Nie do końca to się potwierdziło. Wpiąłem tego HOT (który nawet złoconego wtyku nie posiada), oddałem głos Nanie i słucham… Cholera, inny świat. Pierwsze odczucie – zrobiło się bardziej zwyczajnie. Tak jakoś prościej, normalniej, bardziej jednoznacznie. Ale słucham dalej i jest faktycznie klarowniej, bo głos artystki bardziej się przed to rozmigotane tło wysforował, gładszy stał, cieplejszy i właśnie taki po ludzku normalny, a jednocześnie anielski. Coś jakby piękniejszy, ale jednocześnie powodujący słabsze poczucie uczestnictwa w czymś niesamowitym. Tak jakby surowe jabłko zastąpić szarlotką. Słodziej, ale złożoność smaku uboższa, bo bardziej jednostajna w swej gładkiej słodyczy. Tak tego nie rozbierzemy – pomyślałem – bo owo tło jest tutaj zbyt dziwaczne i niemożliwe do oceny w wymiarze naturalności. Sięgnąłem więc do własnych zasobów płytowych i wybrałem gadającego ze swej składanki Quentina Tarantino, czyli normalną ludzką mowę. I znowu różnica okazała się zasadnicza, ale tym razem łatwiejsza do oceny. Po zastosowaniu filtra stało się bowiem jasne, że głos Quentina przybrał bardziej naturalną formę, a to z tej głównie przyczyny, że stracił kanciastość i wyzbył się dudniących pogłosów.

Synergistic_Research_HOT_004_HiFi Philosophy

Prostota tego urządzenia jest wprost porażająca. Nieduży, biały walec a na nim…

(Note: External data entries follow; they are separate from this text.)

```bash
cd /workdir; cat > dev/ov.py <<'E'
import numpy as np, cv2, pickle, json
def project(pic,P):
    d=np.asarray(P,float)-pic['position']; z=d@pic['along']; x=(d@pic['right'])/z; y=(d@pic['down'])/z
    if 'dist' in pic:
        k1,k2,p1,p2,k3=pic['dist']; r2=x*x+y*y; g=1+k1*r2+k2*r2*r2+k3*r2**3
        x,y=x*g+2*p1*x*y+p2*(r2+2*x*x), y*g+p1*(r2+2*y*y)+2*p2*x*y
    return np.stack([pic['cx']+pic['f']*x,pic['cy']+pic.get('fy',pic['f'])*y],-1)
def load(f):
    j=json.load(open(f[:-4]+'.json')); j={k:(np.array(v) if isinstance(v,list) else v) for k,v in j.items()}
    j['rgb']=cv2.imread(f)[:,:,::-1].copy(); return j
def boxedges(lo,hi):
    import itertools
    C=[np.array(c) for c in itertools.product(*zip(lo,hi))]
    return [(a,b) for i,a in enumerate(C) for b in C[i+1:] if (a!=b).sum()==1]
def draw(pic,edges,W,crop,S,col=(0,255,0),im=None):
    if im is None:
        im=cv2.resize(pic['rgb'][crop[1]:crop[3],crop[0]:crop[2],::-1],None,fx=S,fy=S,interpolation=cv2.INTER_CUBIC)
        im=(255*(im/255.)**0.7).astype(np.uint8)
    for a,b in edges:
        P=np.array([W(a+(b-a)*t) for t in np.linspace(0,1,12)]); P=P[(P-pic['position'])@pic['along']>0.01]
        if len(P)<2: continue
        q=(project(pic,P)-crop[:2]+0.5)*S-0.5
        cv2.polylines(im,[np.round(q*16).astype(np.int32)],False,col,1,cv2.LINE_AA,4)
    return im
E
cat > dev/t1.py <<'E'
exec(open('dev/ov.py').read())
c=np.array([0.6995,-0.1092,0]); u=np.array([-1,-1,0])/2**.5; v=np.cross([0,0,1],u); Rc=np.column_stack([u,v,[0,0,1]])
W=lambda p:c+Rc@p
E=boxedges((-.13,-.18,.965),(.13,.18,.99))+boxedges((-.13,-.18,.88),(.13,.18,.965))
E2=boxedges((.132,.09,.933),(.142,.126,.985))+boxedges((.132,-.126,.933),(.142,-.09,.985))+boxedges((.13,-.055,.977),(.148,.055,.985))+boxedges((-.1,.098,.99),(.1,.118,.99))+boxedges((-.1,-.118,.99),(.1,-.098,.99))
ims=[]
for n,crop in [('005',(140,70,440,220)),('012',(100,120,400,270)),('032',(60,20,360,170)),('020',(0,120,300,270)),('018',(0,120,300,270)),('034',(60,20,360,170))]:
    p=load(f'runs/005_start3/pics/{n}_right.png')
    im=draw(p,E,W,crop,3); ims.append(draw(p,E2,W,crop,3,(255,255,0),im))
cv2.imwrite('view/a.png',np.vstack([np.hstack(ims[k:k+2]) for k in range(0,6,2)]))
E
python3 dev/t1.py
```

Trzy razy wracałem do stanu bez filtra, by porównać go z filtrem – i nie ma wątpliwości, że z filtrem brzmiało to poprawniej. Może trochę za gładko, niepodobna też ocenić, czy słusznie że cieplej, ale na pewno bardziej jak słuchać kogoś siedzącego obok, czyli z normalniejszą artykulacją. A podkreślę raz jeszcze: te różnice nie są jakieś śladowe, nie są nawet drobne ani średnie. One są zasadnicze. Dwa różne brzmieniowe światy.

Odsłuch cd.

Synergistic_Research_HOT_006_HiFi Philosophy

…wtyk 6,3 mm…

   Wróciłem do muzyki, ale już skażony przekonaniem, że z filtrem gra to poprawniej. Czy wolę niepoprawność? Chwilami tak, wolałem. Jakaś ciekawsza była, bardziej tajemnicza, odrealniona, nieuczesana, zawadiacka, melancholijna. Dobrze się jej słuchało z tym niesamowitym kablem od Crystal Cable, ale tak jak poprzednio – do czasu. Czasu porównań. Bo weźmy takie na przykład też klasyczne i sławne Dzieci Sancheza Chucka Mangione. Tam jest po czwartej minucie mocne wejście perkusji, no i nie da się ukryć, że w porównaniu do tego co z filtrem, brzmiała ta perkusja bez filtra jak kupa. Nawet nie było co porównywać – miazga. Albo weźmy fortepian Możdżera z płyty Piano. Też nie było co do czego przymierzać. Klarowne ciepło, gładkość i przede wszystkim dźwięczność płynące spod klawiszy przy użyciu filtra po prostu deklasowały. To była wspaniała liryka, a nie jakieś burczące strzępy. Znów zarzuciłem na chwilę porównania, bo już mnie palce rozbolały od tych ciągłych przełączeń, i zabrałem się za słuchanie z filtrem na dłuższych dystansach. Gładziej i cieplej – to na pewno, a poza tym trochę głębiej i przede wszystkim melodyjniej oraz klarowniej. Żadnych postrzępionych krawędzi, żadnego dudnienia, żadnej szorstkości ani szarości. Bardziej optymistycznie i niczym połyskliwy likwor w kryształowym pucharze. Wszystko wchodziło gładko i upojnie. Poza tym faktycznie basu nieco więcej, ale nieznacznie, oraz podrasowane soprany (to już wyraźniej). A najbardziej odmienne były te wyciągnięte przed resztę partie wokalne, brzmiące dużo wyraźniej i płynniej. Tak la-la-la, a nie gr-gr-gr.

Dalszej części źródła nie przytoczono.